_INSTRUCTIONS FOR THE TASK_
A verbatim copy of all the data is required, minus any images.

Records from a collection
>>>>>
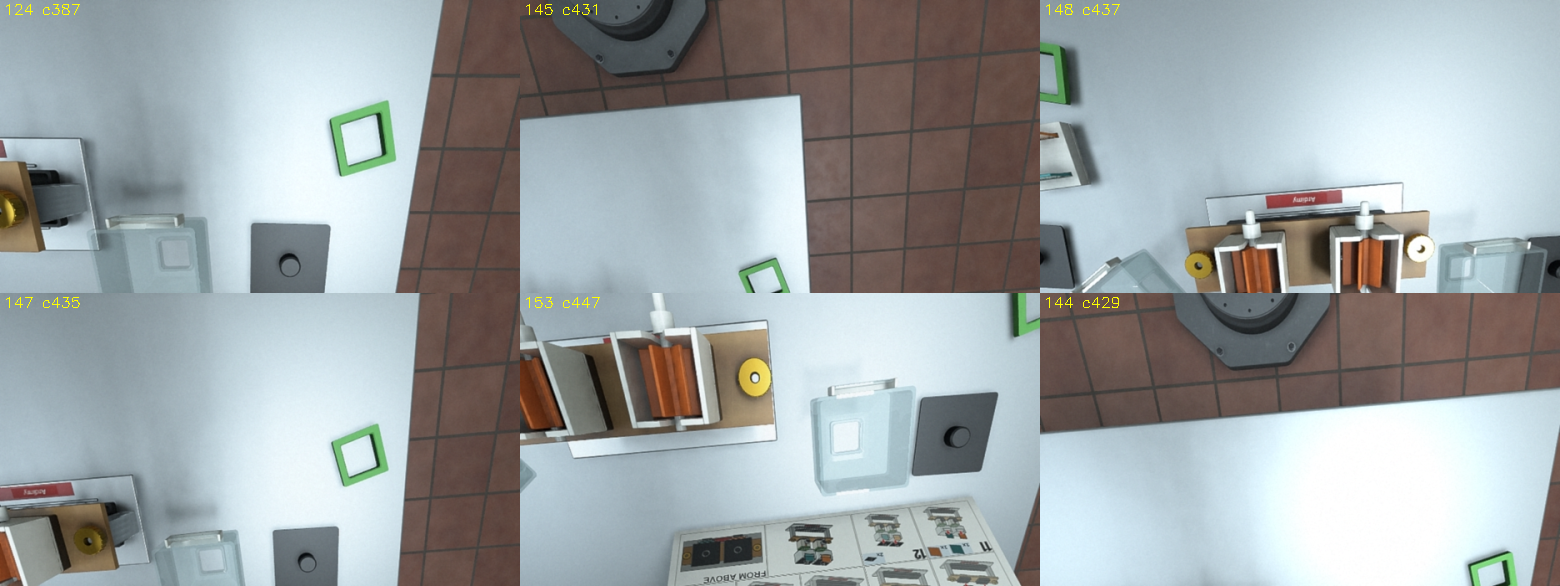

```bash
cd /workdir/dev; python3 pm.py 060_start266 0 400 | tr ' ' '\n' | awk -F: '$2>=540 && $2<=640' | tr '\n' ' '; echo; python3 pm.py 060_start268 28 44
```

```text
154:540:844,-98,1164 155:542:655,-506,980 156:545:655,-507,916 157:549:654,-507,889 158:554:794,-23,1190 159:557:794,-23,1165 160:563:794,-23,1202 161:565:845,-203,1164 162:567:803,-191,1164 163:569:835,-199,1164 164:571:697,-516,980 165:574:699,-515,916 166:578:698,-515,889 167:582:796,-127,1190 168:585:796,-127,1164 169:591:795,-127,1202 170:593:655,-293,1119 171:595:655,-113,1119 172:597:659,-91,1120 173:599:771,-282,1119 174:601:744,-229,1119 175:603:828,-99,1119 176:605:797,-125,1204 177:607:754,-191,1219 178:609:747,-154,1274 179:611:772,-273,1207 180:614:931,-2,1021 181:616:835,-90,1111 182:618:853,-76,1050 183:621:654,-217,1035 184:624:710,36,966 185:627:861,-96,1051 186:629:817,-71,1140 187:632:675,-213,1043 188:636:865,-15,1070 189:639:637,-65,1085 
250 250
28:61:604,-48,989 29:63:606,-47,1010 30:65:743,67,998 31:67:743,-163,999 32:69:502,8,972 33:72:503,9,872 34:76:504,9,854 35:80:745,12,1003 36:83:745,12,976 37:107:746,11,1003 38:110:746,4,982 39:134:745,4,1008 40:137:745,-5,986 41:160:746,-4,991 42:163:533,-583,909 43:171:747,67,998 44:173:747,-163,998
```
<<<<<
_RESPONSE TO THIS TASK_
```bash
cd /workdir/dev; python3 pm.py 060_start266 0 400 | tr ' ' '\n' | awk -F: '$2>=540 && $2<=640' | tr '\n' ' '; echo; python3 pm.py 060_start268 28 44
```

```text
154:540:844,-98,1164 155:542:655,-506,980 156:545:655,-507,916 157:549:654,-507,889 158:554:794,-23,1190 159:557:794,-23,1165 160:563:794,-23,1202 161:565:845,-203,1164 162:567:803,-191,1164 163:569:835,-199,1164 164:571:697,-516,980 165:574:699,-515,916 166:578:698,-515,889 167:582:796,-127,1190 168:585:796,-127,1164 169:591:795,-127,1202 170:593:655,-293,1119 171:595:655,-113,1119 172:597:659,-91,1120 173:599:771,-282,1119 174:601:744,-229,1119 175:603:828,-99,1119 176:605:797,-125,1204 177:607:754,-191,1219 178:609:747,-154,1274 179:611:772,-273,1207 180:614:931,-2,1021 181:616:835,-90,1111 182:618:853,-76,1050 183:621:654,-217,1035 184:624:710,36,966 185:627:861,-96,1051 186:629:817,-71,1140 187:632:675,-213,1043 188:636:865,-15,1070 189:639:637,-65,1085 
250 250
28:61:604,-48,989 29:63:606,-47,1010 30:65:743,67,998 31:67:743,-163,999 32:69:502,8,972 33:72:503,9,872 34:76:504,9,854 35:80:745,12,1003 36:83:745,12,976 37:107:746,11,1003 38:110:746,4,982 39:134:745,4,1008 40:137:745,-5,986 41:160:746,-4,991 42:163:533,-583,909 43:171:747,67,998 44:173:747,-163,998
```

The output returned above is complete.